Fee hike adds sting to traffic tickets

Saturday, June 25, 2011

Tennesseans may pay up to $70 more on traffic tickets when a new state law takes effect a week from today.

The law tacks a $13.75 fee on each traffic violation. Officers are allowed to cite drivers for as many as five violations on a single ticket, Davidson County Circuit Court Clerk Ricky Rooker said. If you get a ticket for both speeding and an illegal lane change, for example, you would pay an extra $27.50, and so on, up to a maximum of $68.75 for a five-violation ticket.

Proceeds will be turned over to the state and help pay for the crime lab services TBI provides to law enforcement agencies in Tennessee.

Sen. Randy McNally, R-Oak Ridge, was a sponsor of the legislation and said failure to pass it could have led to massive TBI layoffs, new fees charged to cash-strapped local governments or substantial delays in the processing of evidence.

TBI spokeswoman Kristin Helm said that when TBI was tasked with making $4 million in budget cuts last year, it looked for additional revenues to avoid laying off 58 crime lab agents. TBI's total budget is about $64 million, with $20 million going toward its three crime labs.

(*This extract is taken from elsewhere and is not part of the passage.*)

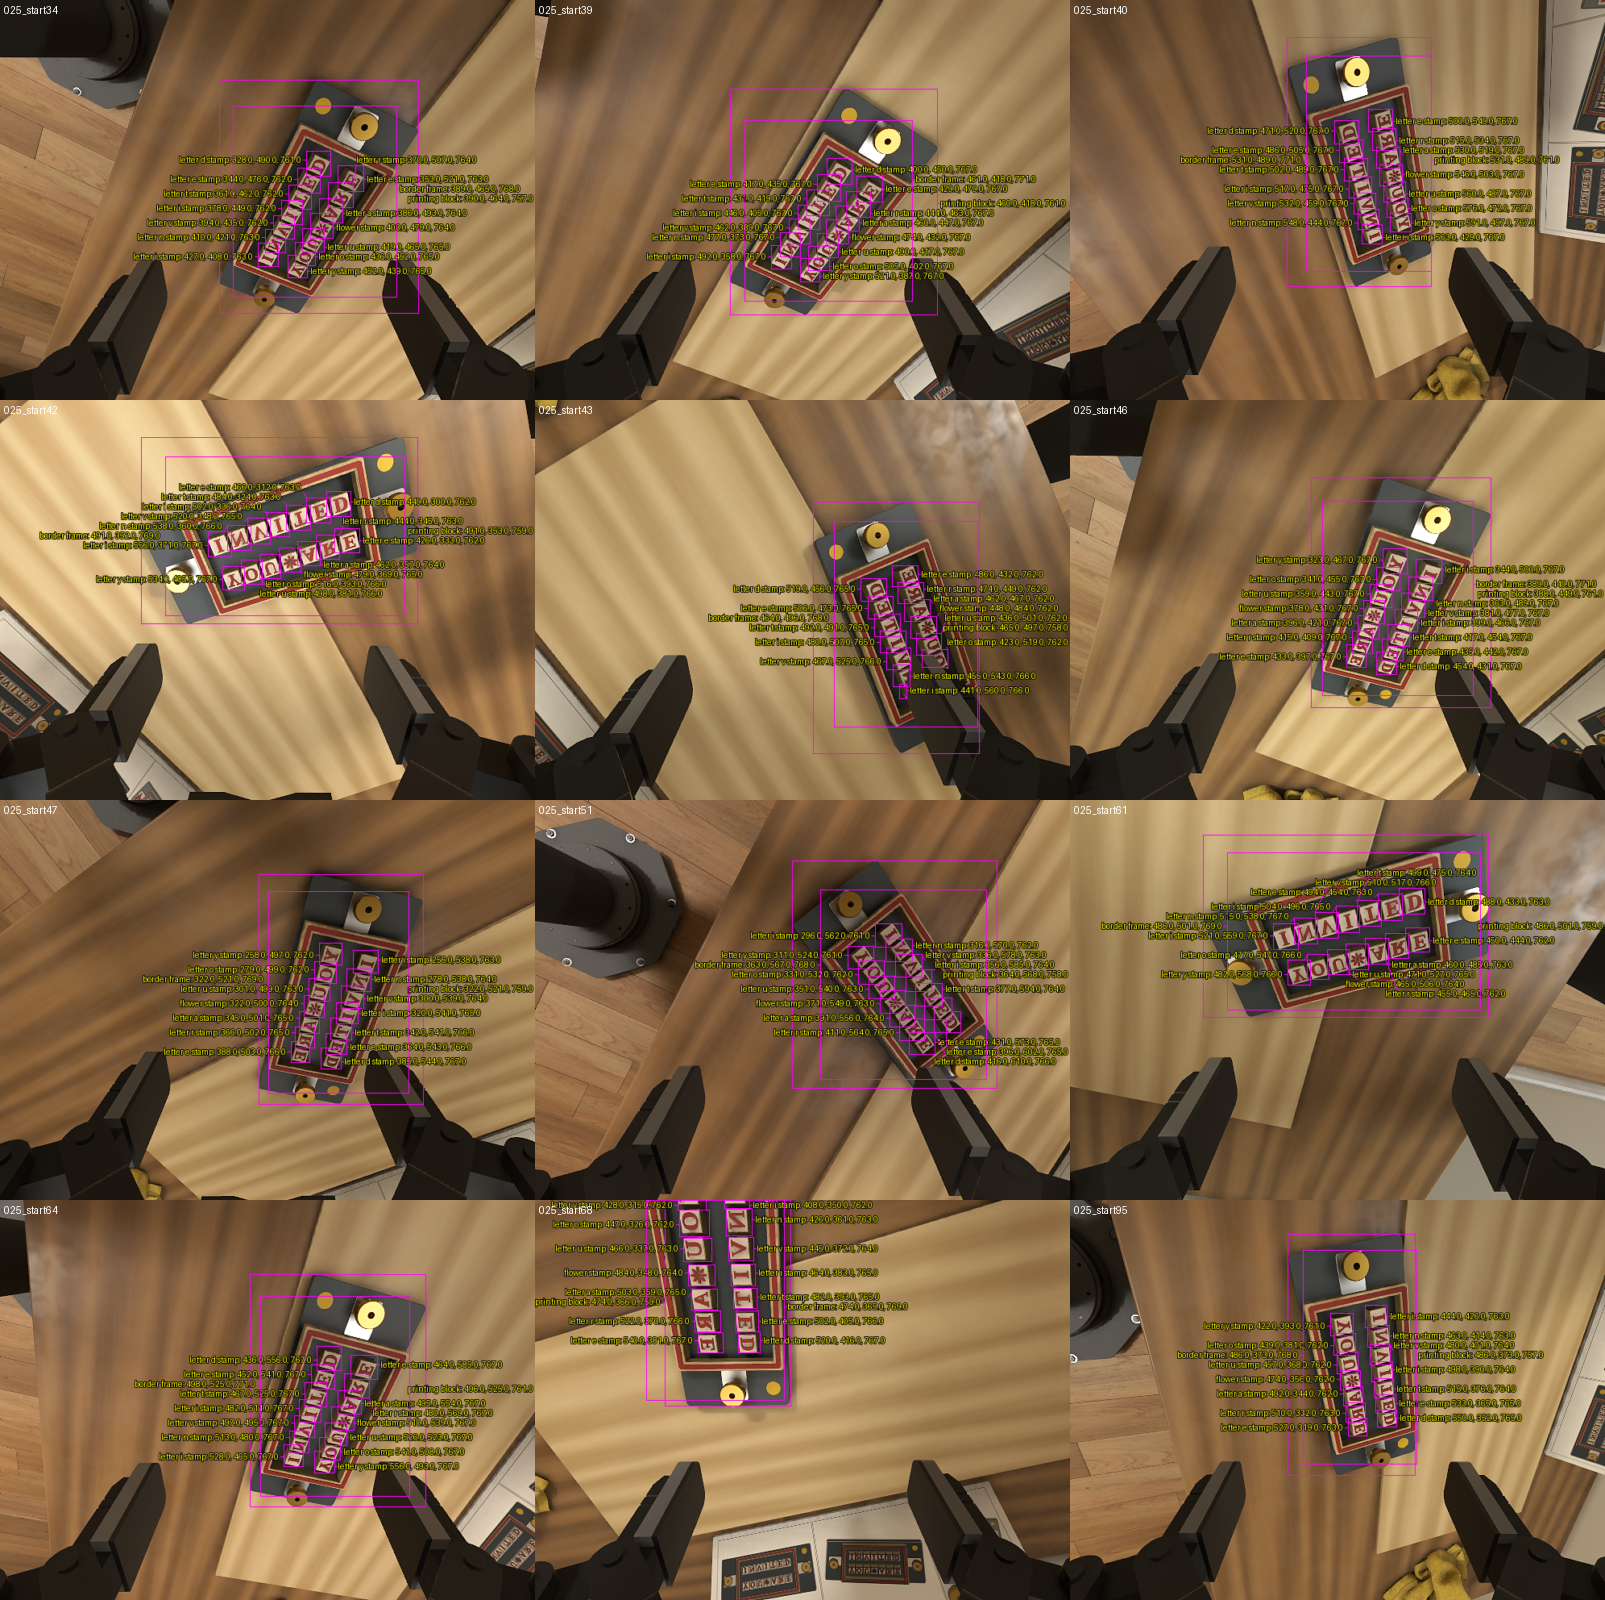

TBI initially approached law enforcement agencies and said it was considering charging them $20 for each piece of evidence submitted for examination and $100 for DNA tests.

Citing their own budget woes, the local governments pushed back and turned for help to the Tennessee Municipal League, which came up with the fee on traffic violations as an alternative.

Ashley Gittens, who stopped by the Davidson County Traffic Violations Bureau to pay a $150 speeding ticket, was discouraged to learn about the new fee but said fear of paying it might make her a more cautious driver.

"It's already expensive, and I just disagree completely," she said. "It will reduce speeding slightly, I guess."

Helm said the TBI crime labs performed 285,000 tests on 85,000 pieces of evidence last year.

Without the additional funding, "a large portion of the state crime lab would have been shut down, no longer processing evidence for the judicial system," Helm said.

Helm said the new traffic violation fee will cover about half of TBI's $4 million shortfall. The other half is being covered by increasing the drug and alcohol testing fees that defendants in drunken-driving and other smaller cases pay from $100 to $250. Helm said that because these defendants are not sent to prison, they have the means to pay the increased fine.

Shutting down part of the crime labs wasn't considered an option for Tennessee law enforcement agencies "at a time when local police departments are becoming increasingly dependent upon forensic evidence to solve cases," Tennessee Municipal League spokeswoman Carole Graves said.

Helm said it wouldn't have been feasible to fine those convicted of murder, rape, robbery and other crimes that involve forensic evidence to cover the shortfall because those individuals are sent to jail and have no means to pay their court fees.

Rex Barton, a police consultant with the University of Tennessee Municipal Technical Advisory Service who worked on the proposal, said it also makes sense because there already exists a $13.75 state litigation tax charged to defendants who are found guilty or pay a fine. Those who were paying their parking tickets instead of contesting them in court weren't paying that tax in some cities, so Barton said adding a fee of an equal amount in those instances levels the playing field.

Metro police spokesman Don Aaron said the department relies heavily on TBI to analyze evidence. But that will change next year when the department builds its own lab to have more control over the speed and prioritization of evidence analysis.

"The goal is to have a self-sufficient crime lab that can handle DNA testing as well as other analyses," Aaron said. "Because every law enforcement agency in Tennessee utilizes the TBI lab services, this department decided to create its own lab to set the priority for cases. ... They do excellent work, but they do it for the entire state."

The fee applies only to people who choose not to contest their tickets and pay the fine before the court date or compliance date.